It’s late. Or, it’s early. I suppose it’s a matter of perspective – and expectations. I expected to be asleep right now. From my perspective, it’s quite late. Too early to be awake, by far. It’s just a bit after midnight. I could be sleeping right now… I expected to be sleeping right now… I am not sleeping.

The guest in the room next door (or perhaps directly above me, it’s hard to tell) has left the fan on in their bathroom for what now seems an unreasonable amount of very noisy time. It surprises me that anyone could be sleeping through this ridiculously noisy fan. I’m certainly not. I’m quite wide awake.

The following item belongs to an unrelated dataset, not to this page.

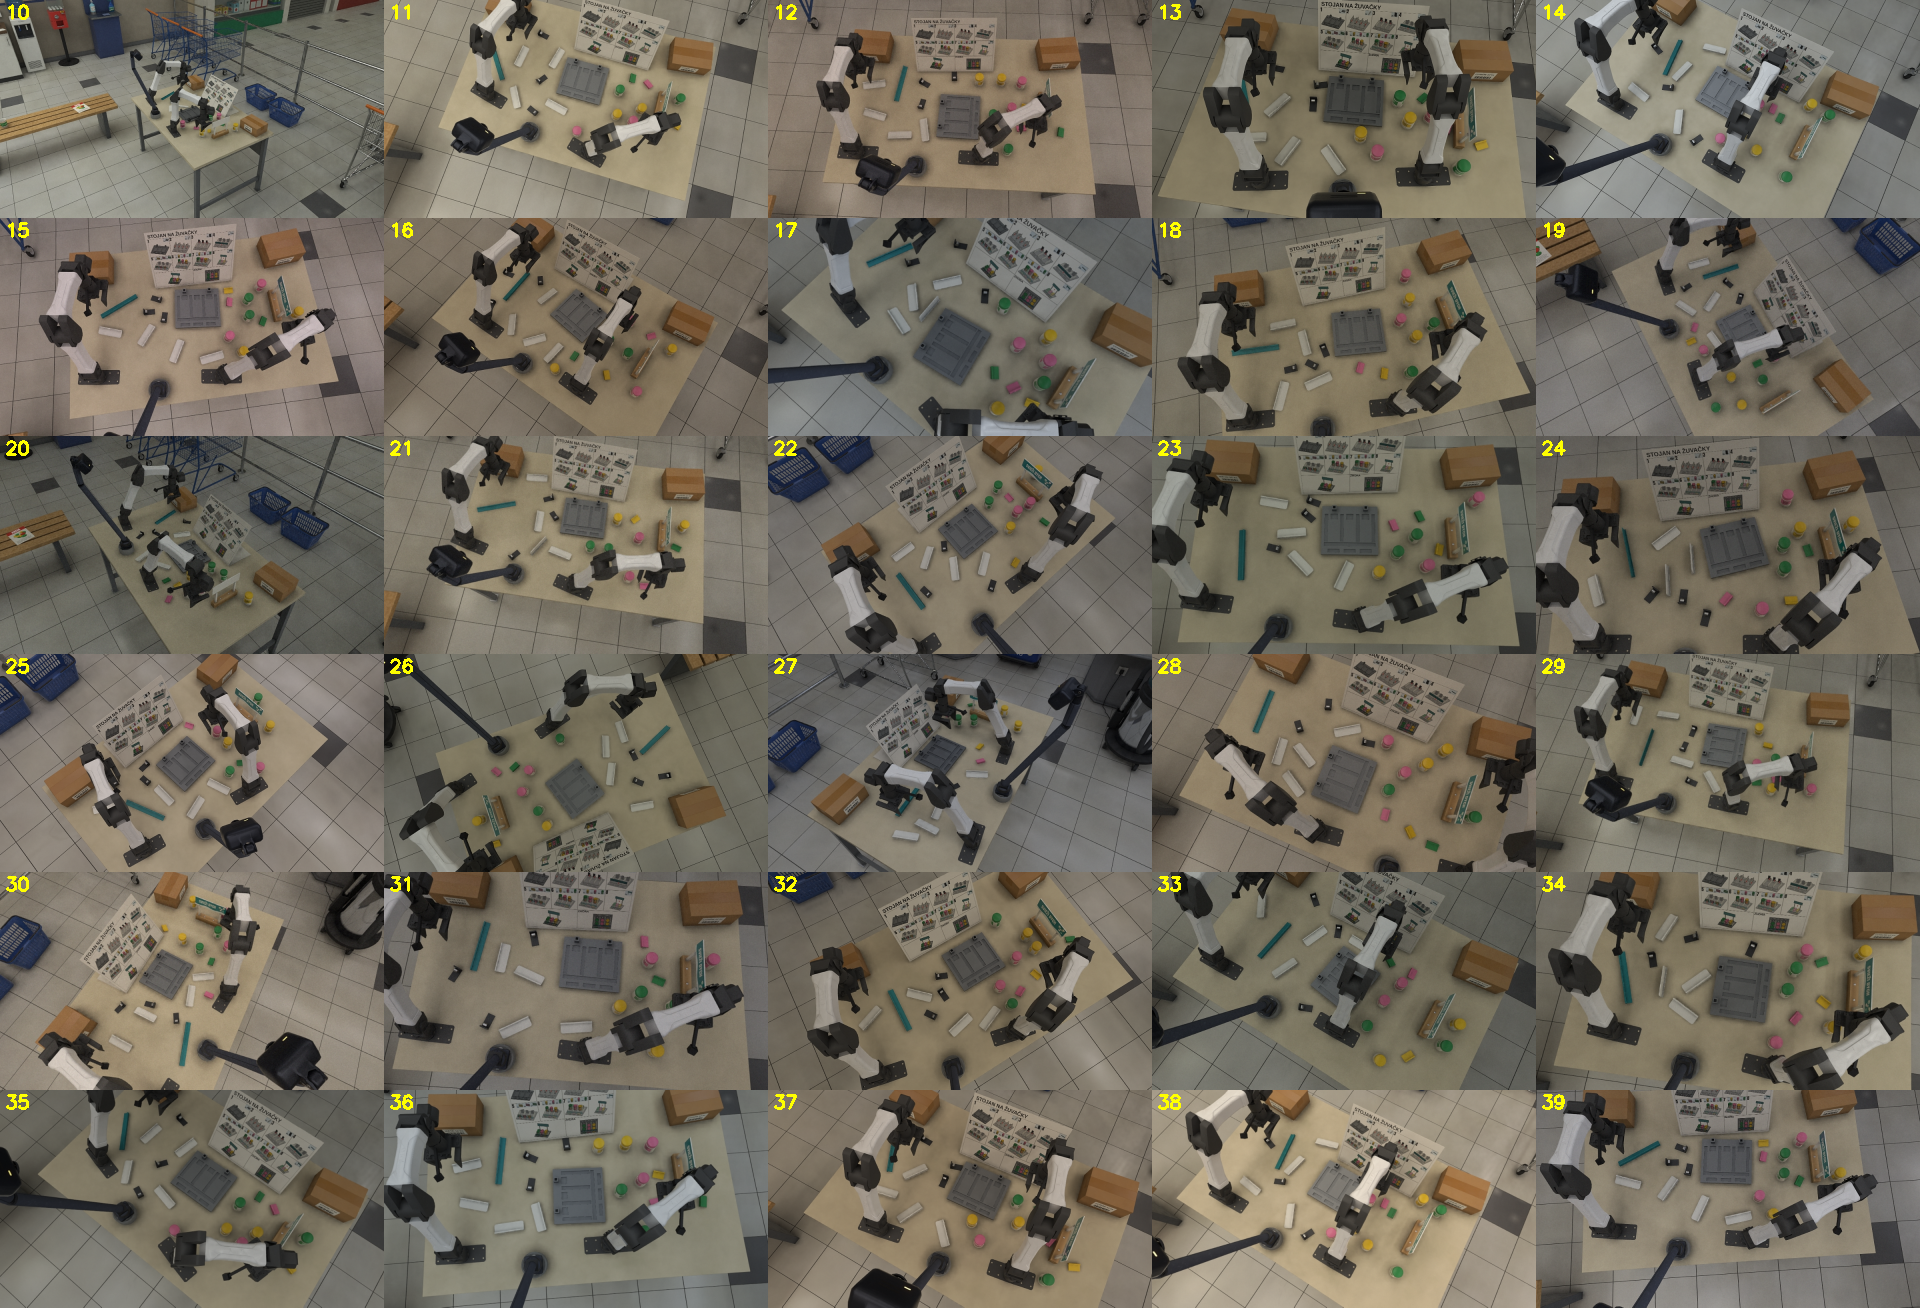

I breathe, exhale, relax… and try to “get used to” the noise so I can maybe go back to sleep… (Am I even actually still tired, after “sleeping in” yesterday, and multiple delightful naps today?) I’m not adding annoyance or any particular amount of stress to being wakeful over the noise of a bathroom fan that is not mine, so… I could potentially go back to sleep at any point, once I’ve managed to get past being wakened by this noise. By itself, the noise could be super aggravating (once upon a time definitely would have been). For now, it’s just… well, I’m awake. That’s it. lol I’m awake, and I expected to be asleep.

I sip on a bottle of icy cold water. It’s refreshing. Eventually, I’ll go back to sleep. A couple more hours of sleep, and I’ll wake, shower, have coffee, have breakfast, and get packing to return home. I miss my Traveling Partner. I’m eager to be home. I feel rested and recharged, and were it not for this rather annoyingly timed bit of human misadventure, my away time has been quite nearly perfect (from my perspective). Fucking hell, I do wish someone would turn that fan off, though. LOL I keep sipping on this bottle of water; it is both too late and too early for more coffee.

I stepped outside on the balcony for some air, and it was delightful. I could see the stars – so many stars – and even the Milky Way. Wow. I stood there quietly, breathing in the cool ocean air, listening to the waves.

…Why is there always some asshole leaving a bathroom fan on in a hotel room??…

I sigh, and let go of my expectations. I breathe, exhale, and relax. I’m here. Now. Yeah, there’s a fan going, and that’s not ideal, but it will, eventually, pass. Probably. Maybe. Or I’ll get used to it vibrating noisily in the background. I laugh to myself, and put on my noise canceling headphones for a while. I could probably sleep in these, they’re pretty comfortable…

…I’ll try this sleep thing again…

I walked the trail in the chill of the morning. I walked with my thoughts and my tinnitus and my pain, contemplating how easily we “understand” each other without actually being able to truly understand each other. We’re each having our own experience.

It’s pretty easy to think I understand my Traveling Partner’s pain. I have pain myself, and it is chronic and a substantial part of my experience. But, and this is important, we experience our individual pain quite alone. I can’t feel his. He can’t feel mine. Our sympathy, empathy, and compassion are built on our good intentions, our desire to be helpful and understanding, and our perspective on our own pain, which is what we know. Our lived experience may provide us with useful insights, but it may also limit our ability to truly understand.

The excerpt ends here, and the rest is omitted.